The Buddha’s last words are said to be, “Work out your own salvation with diligence.”  The Apostle Paul, inspired by Jesus, said, “Work out your own salvation with fear and trembling.”

But in John 14 and elsewhere in Scripture, Jesus is quoted as saying something very different from the Buddha or other teachers or prophets. Jesus staked claim to divinity, essentially saying he is God among us in flesh. His resurrection from the dead proves there was power behind his claim.

If we are followers who take Scripture seriously, we find ourselves with limited theological options.

C.S. Lewis discussed this topic in his book “Mere Christianity”.

“I am trying here to prevent anyone saying the really foolish thing that people often say about [Jesus]: I’m ready to accept Jesus as a great moral teacher, but I don’t accept his claim to be God. That is the one thing we must not say. A man who was merely a man and said the sort of things Jesus said would not be a great moral teacher. He would either be a lunatic—on the level with the man who says he is a poached egg—or else he would be the Devil of Hell. You must make your choice. Either this man was, and is, the Son of God, or else a madman or something worse. You can shut him up for a fool, you can spit at him and kill him as a demon or you can fall at his feet and call him Lord and God, but let us not come with any patronizing nonsense about his being a great human teacher. He has not left that open to us. He did not intend to.”

I hope all of you who are Christians can follow this line of reasoning. It goes directly to our relationship with our savior. When we call ourselves “Christian,” we have made a dramatic, life-altering choice. We have said, “Yes, Jesus Christ is the one. He is Lord, rightfully over all things!”

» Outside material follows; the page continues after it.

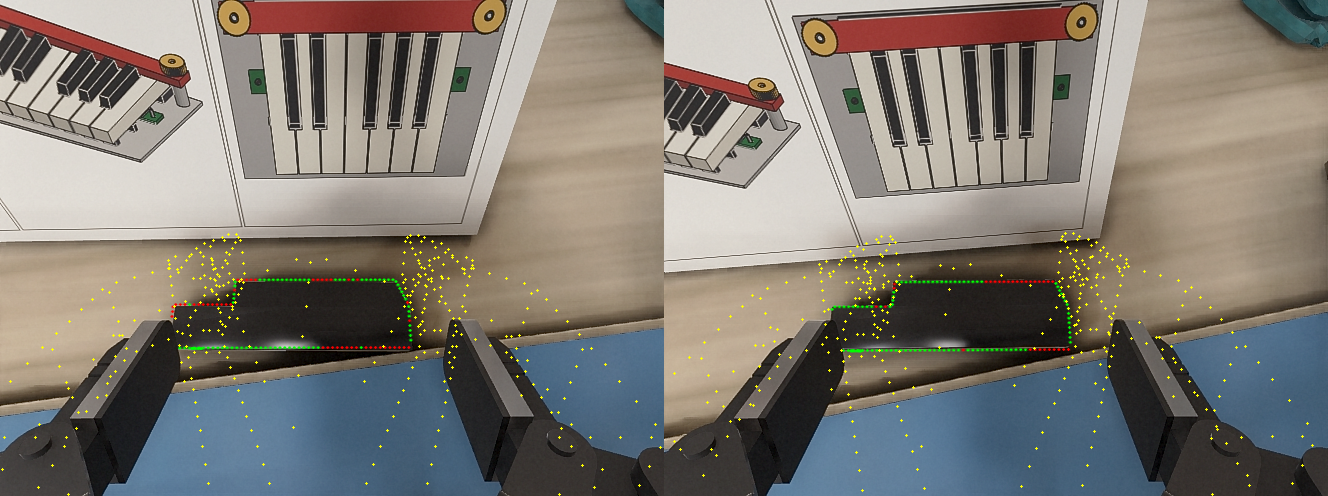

When we make such a choice, our relationship with Jesus cannot be distant or academic. We approach him as the Holy One, the one who lives now and forever, and his teachings left to us in Scripture become guidance from upon high.

Yes, it is a divisive concept. That’s why so many people try to avoid it. More on the subject of division tomorrow.

Lord, place in us once again a deep sense that through belief in Jesus Christ’s sacrifice we have found the way home to you, despite our sinful disobedience. May that truth color every moment of our lives. Amen.